Social Justice Recap: Effects of COVID-19

With news coverage focused on the the latest coronavirus updates, a deeper context can often be lost to the hype. We wanted to know: how are social justice issues being affected by the pandemic?   

Effects on Marginalized Groups  

New data presented by the Human Rights Campaign has shown how the pandemic is disproportionately affecting marginalized groups.   

Compared to other cities and states – such as Michigan, where the Black community accounts for 14 percent of the population, 32 percent of confirmed cases, and 41 percent of deaths – COVID-19 has affected African-Americans proportionately in Oregon.   

However, the Hispanic population in Oregon has beeen disproportionaly affected. According to Oregon Health Authority data, Hispanics represent almost 30% of positive coronavirus cases, despite accounting for 13.3% of the overall population.   

The disproportionate effects of COVID-19 on people of color are further seen in other places across the country. In Milwaukee County, Wisconsin, African Americans make up 1,100 of the 2,791 confirmed cases and 86 of its 164 deaths, despite accounting for 26 percent of the overall population. ProPublica claims that this disproportionality is due in part to the fact that black populations are at higher risk of chronic conditions that increase vulnerabaility to the virus due to environmental, economic, and political factors that are barriers to quality healthcare.  
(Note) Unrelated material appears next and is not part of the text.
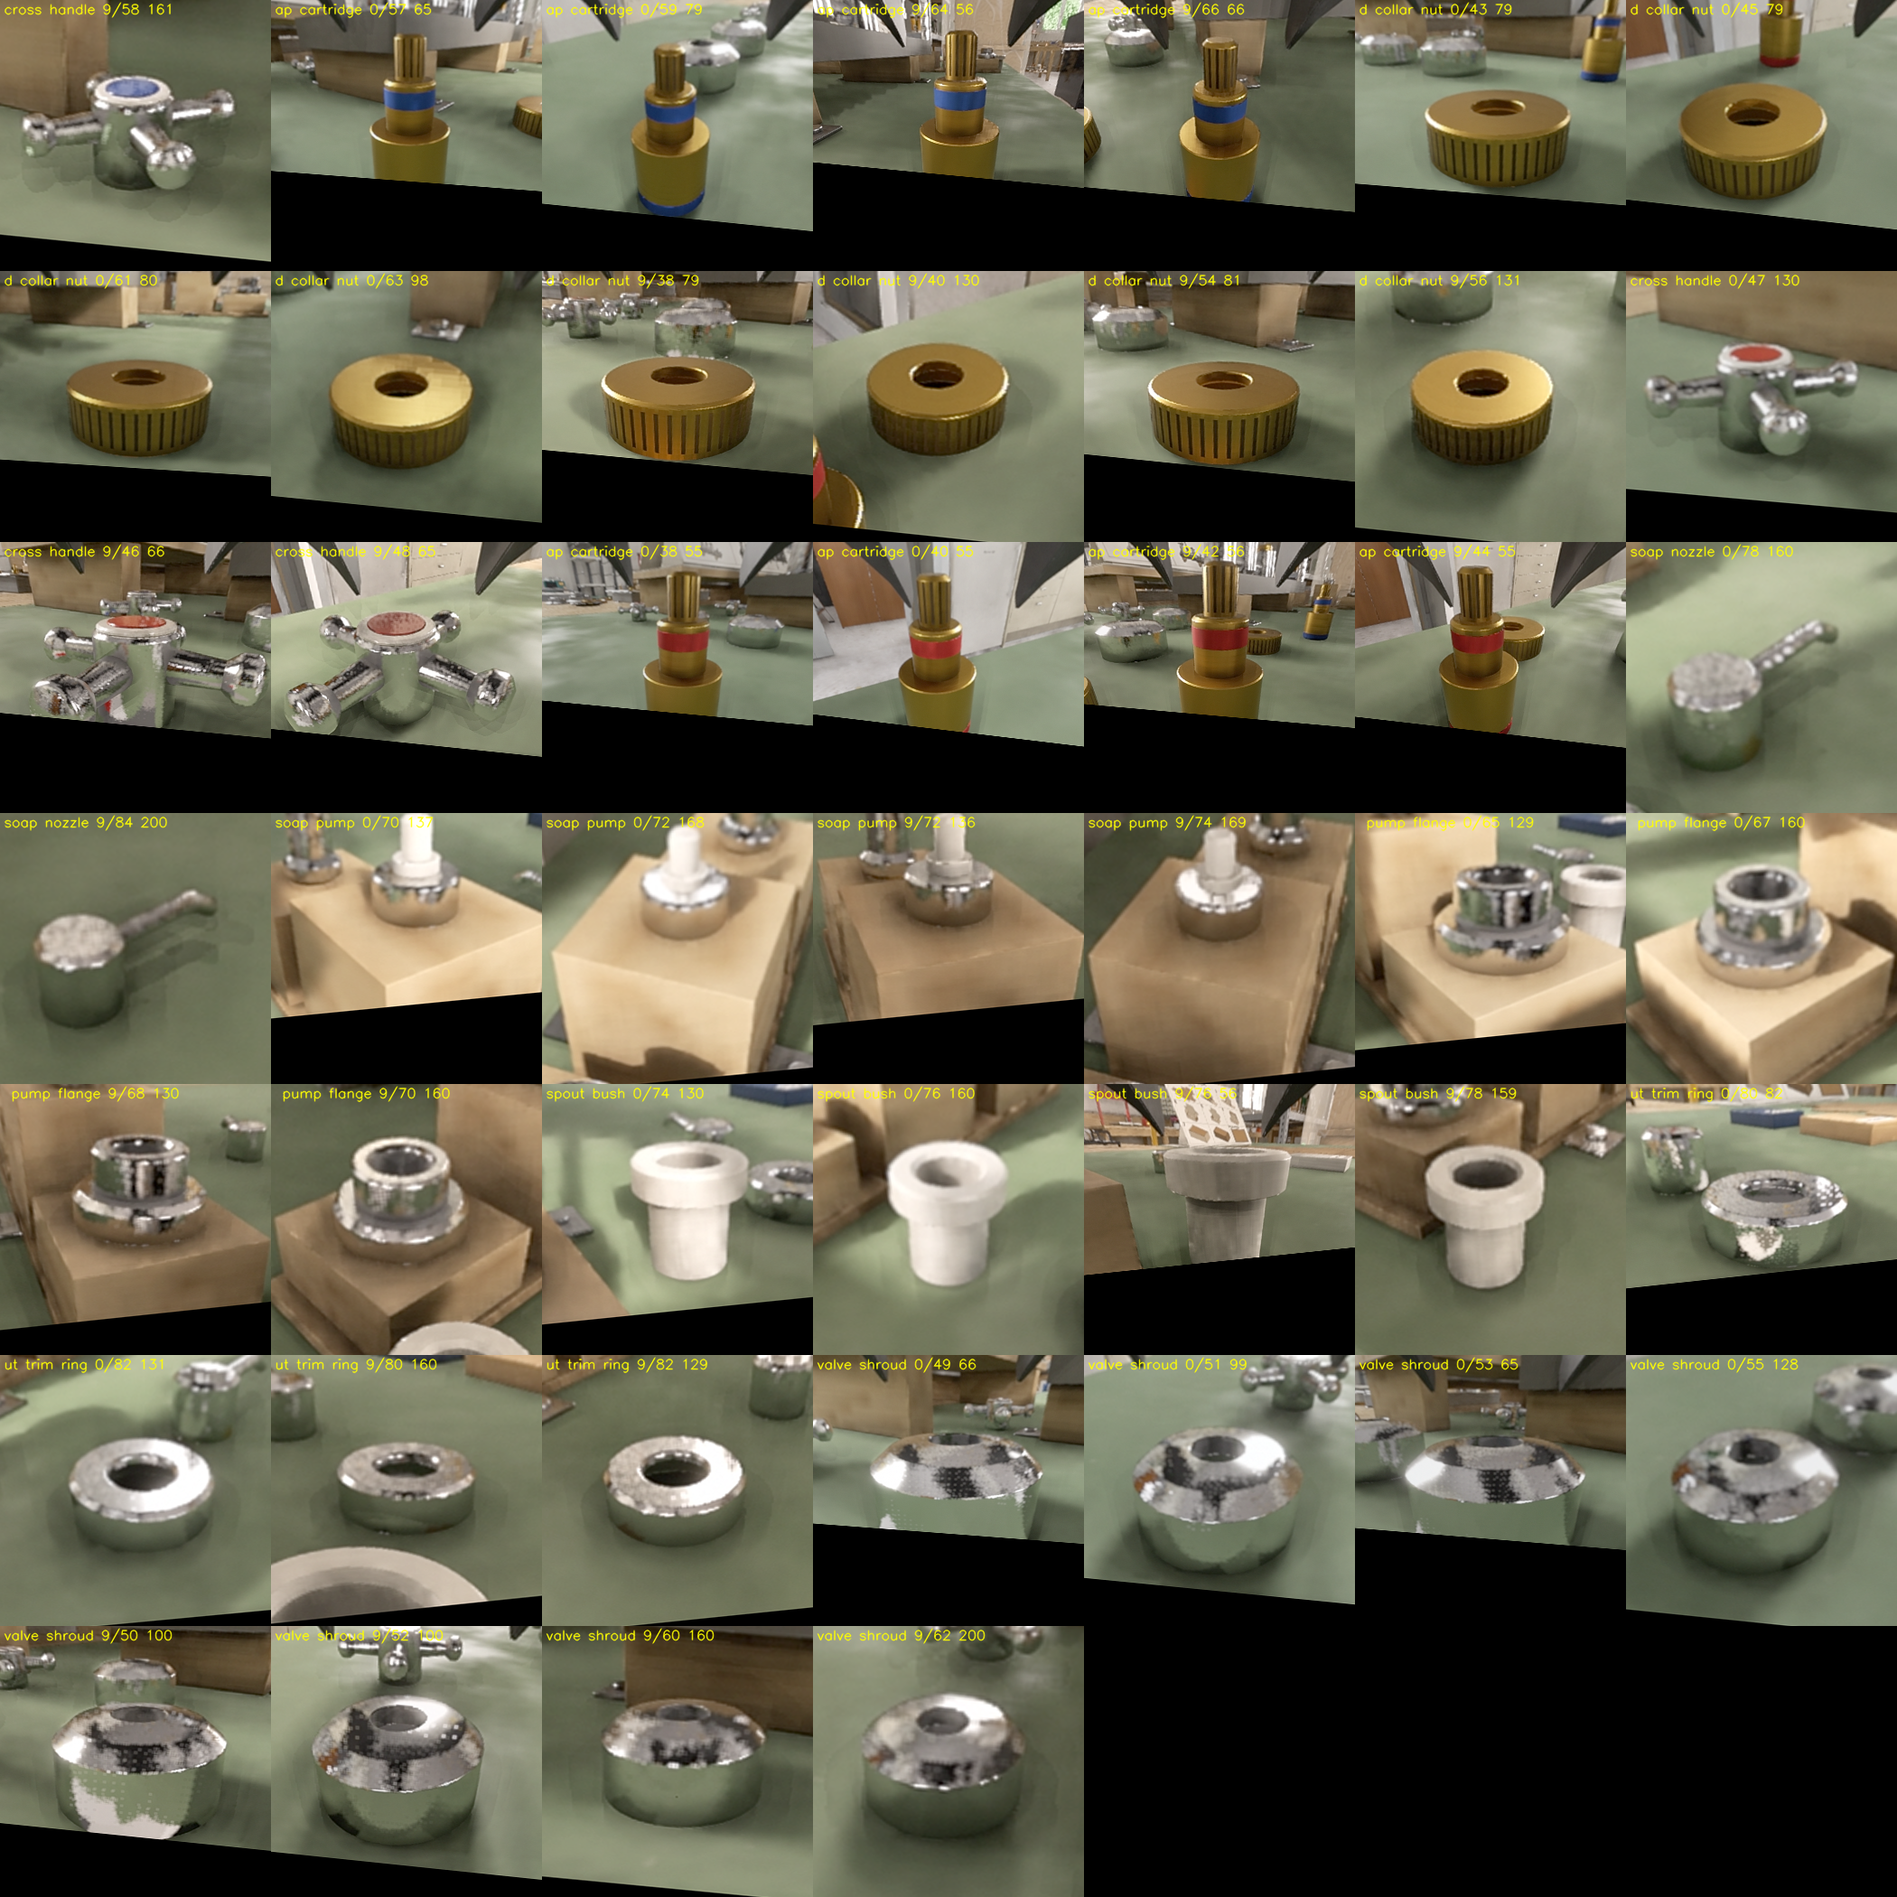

The HRC also found that LGBTQ+ populations are being adversely affected by the pandemic. The Grio reported that LGBTQ+ people are more vulnerable to the virus for multiple reasons. “17 % of LGBTQ people lack health coverage; one in five LGBTQ people have not seen a doctor when they needed to because they couldn’t afford it, and 37% of LGBTQ adults smoke every day compared to 27 percent of non-LGBTQ people. Lastly, 21 % of LGBTQ people have asthma, compared to 14 percent of non-LGBTQ people.”   

LGBTQ+ populations are also more likely to work in highly affected industries, and to experience poverty and homelessness without access to quality healthcare.   

In general, impoverished populations and those experiencing homelessness are more at risk for contracting the virus. As of April 16, Multnomah County has reported two cases of COVID-19 in its homeless population. Because unhoused individuals often live in crowded shelters and campsites, social distancing can be next to impossible. In addition, many unhoused individuals are older and have chronic medical conditions. In Corvallis, shelters are struggling to socially distance in close quarters and some are not currently taking more intakes. See our recent coverage for more info, and how you can contribute.  

Criminal Justice  

COVID-19 has put a spotlight on prisons and potential criminal justice reform, as incarcerated individuals are unable to properly avoid becoming sick.   

An article from The Intercept states, “Close and often unhygienic quarters can compound the spread of a disease. That makes prisons potential hot spots for the spread of the new coronavirus — and increasing numbers of cases are being documented.”   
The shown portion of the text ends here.